- Ohtonen in 2026.
- Born: 25 August 1989 (age 37) Oulu, Finland
- Occupation: Actor
- Years active: 2015–present
- Notable work: All the Sins, The Last Kingdom, To Cook a Bear, Vikings: Valhalla

= Jaakko Ohtonen =

Finnish actor (born 1989)

Jaakko Ohtonen (/fi/, born 25 August 1989) is a Finnish actor and voiceover artist. He has been cast in the role of Jesus Christ (replacing Jim Caviezel) in Mel Gibson's The Resurrection of the Christ: Part One (2027) and Part Two (2028).

==Career==
Ohtonen studied film acting at Voionmaa College in Tampere during years 2008–2009. After that, he studied at the Department of Acting at the University of Tampere and graduated with a master's degree in Theatre Arts in 2015. After graduating, he has worked as a freelance actor. Ohtonen started working at the group theatre Meriteatteri in 2015. Ohtonen has also acted at the Tampere Theatre and the group theatre Siperia.

Ohtonen's acting television roles include Sunnuntailounas in 2018. The following year, he appeared in first season of the Finnish crime drama series All the Sins and provided the voice of the Finnish version of Big Brother reality television show. In 2020 he portrayed Jere in the Finnish television series Hotel Swan Helsinki. He also appeared in the medical series Syke.
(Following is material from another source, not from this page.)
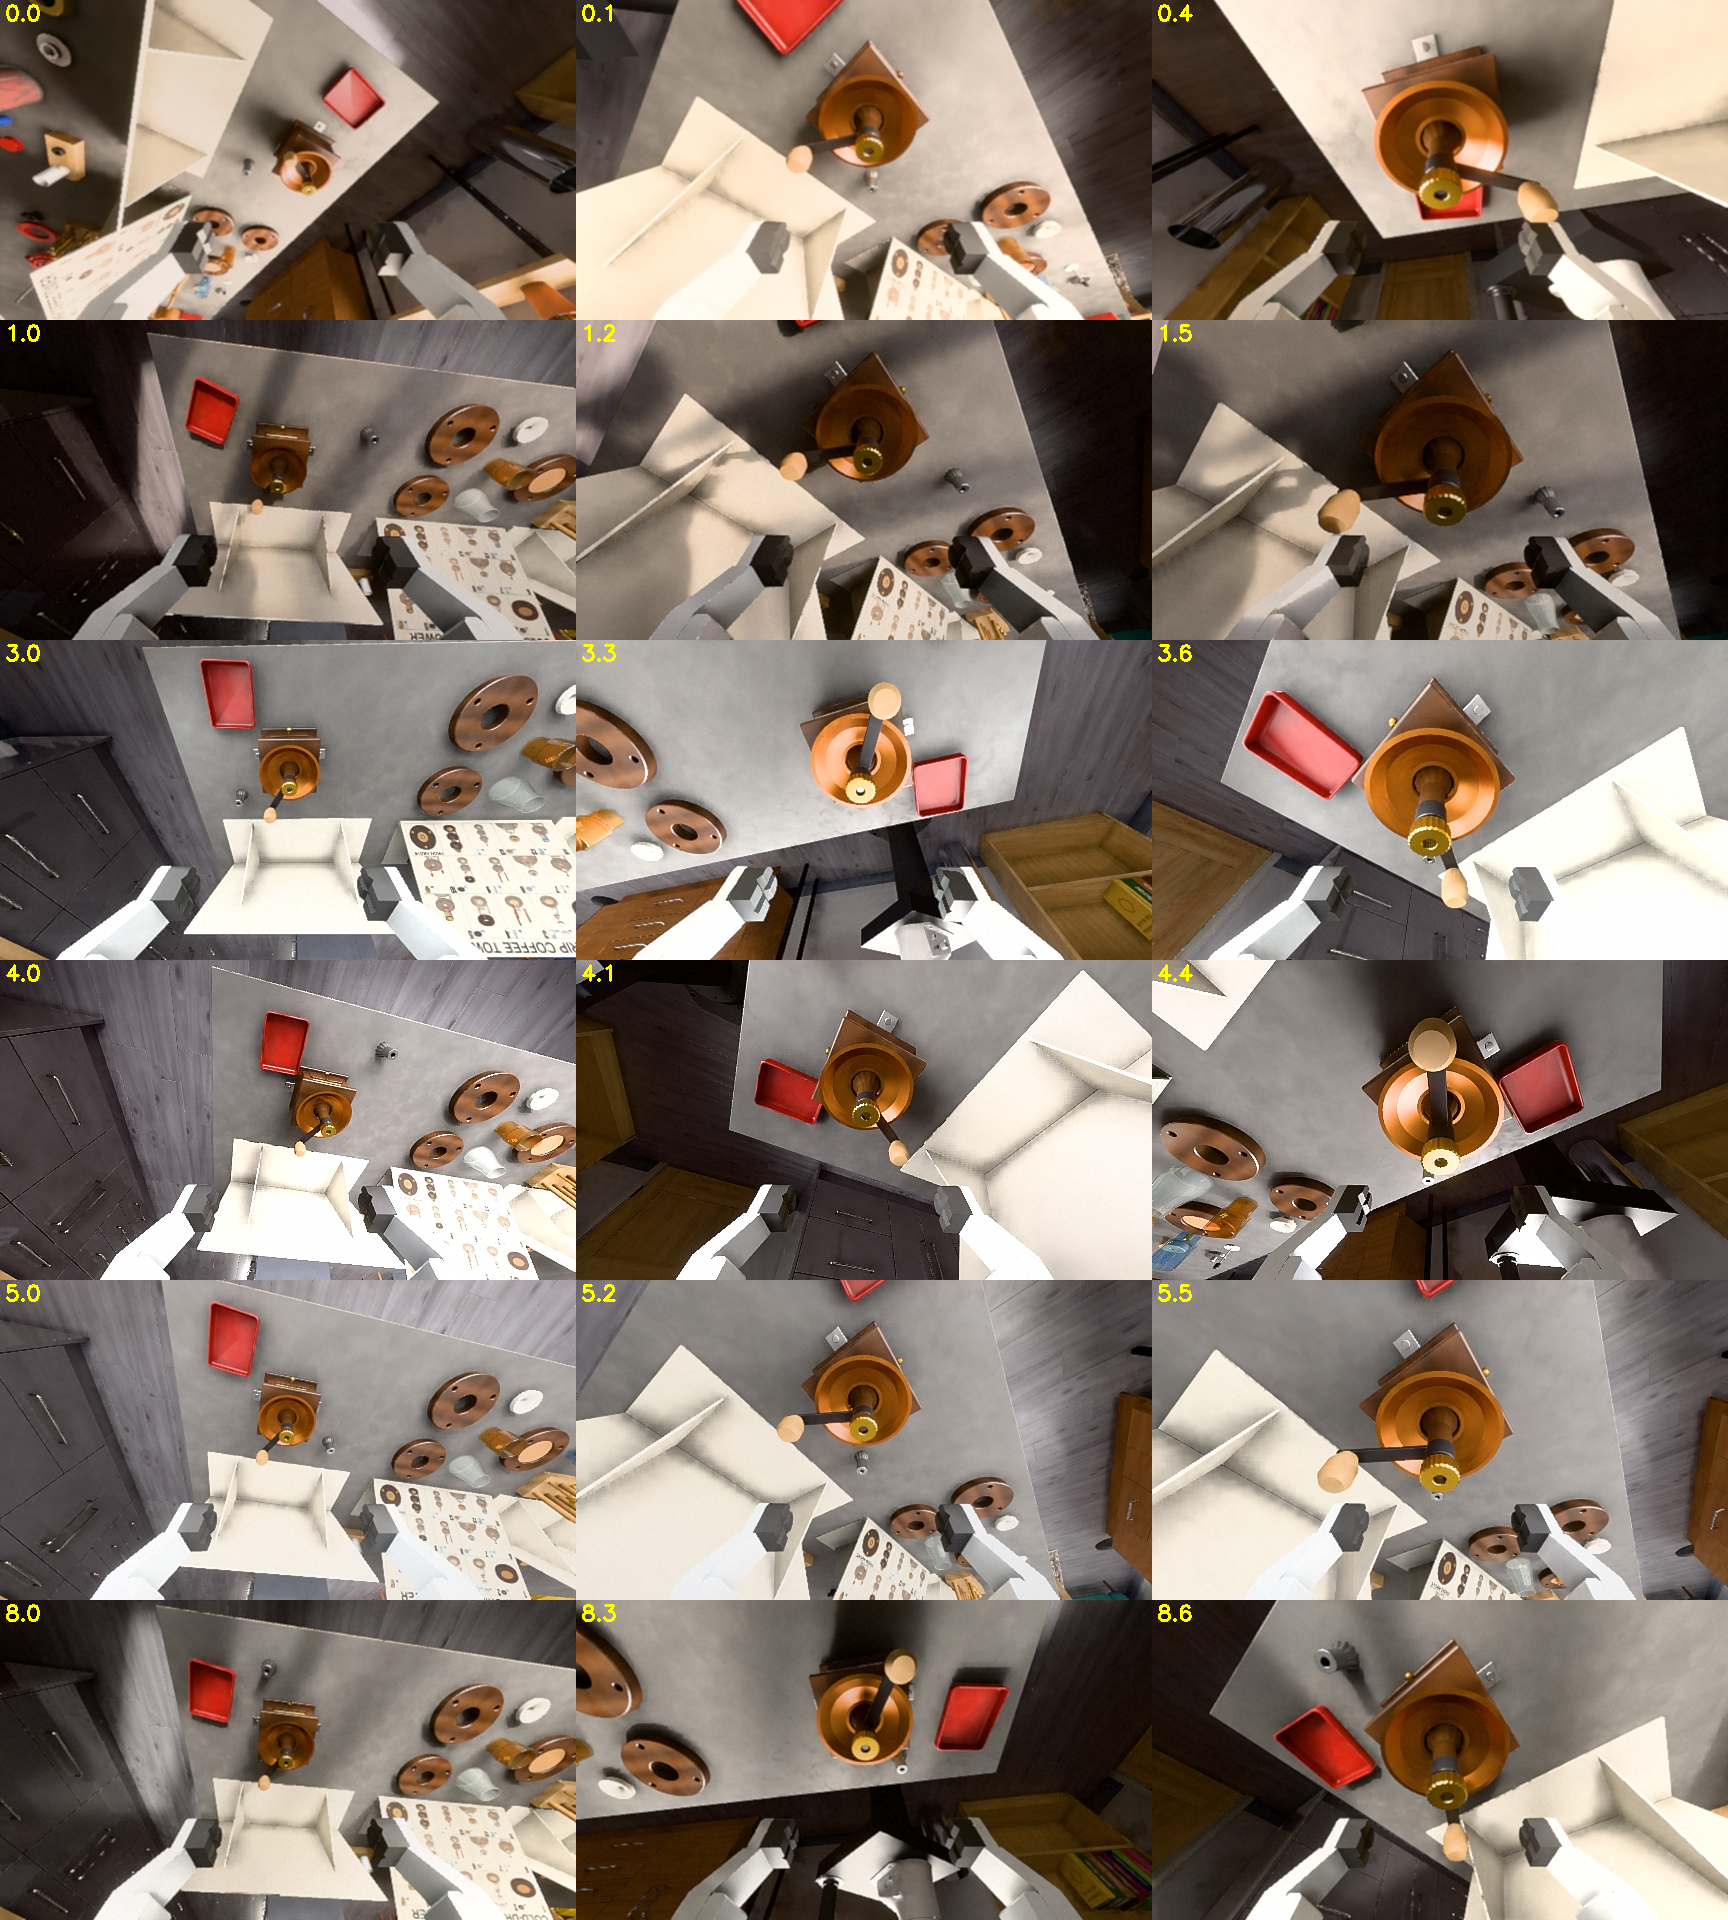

In 2022, Ohtonen appeared again in the third season of Finnish crime drama series All the Sins. Ohtonen portrayed Wolland in the final series of the historical television drama The Last Kingdom for Netflix. He also appeared in the historical epic series Vikings: Valhalla.

In 2025 he could be seen in the Swedish Disney+ original historical drama series To Cook a Bear. That year, he was cast as Jesus Christ (replacing Jim Caviezel) in the Mel Gibson films The Resurrection of the Christ: Part One and Part Two, the sequels to the 2004 film The Passion of the Christ, and commenced filming in the role in October 2025 in Italy.

==Personal life==
Ohtonen married the Finnish television presenter Alma Hätönen in July 2024. He had proposed to her in Lapland whilst on holiday, eight years into their relationship.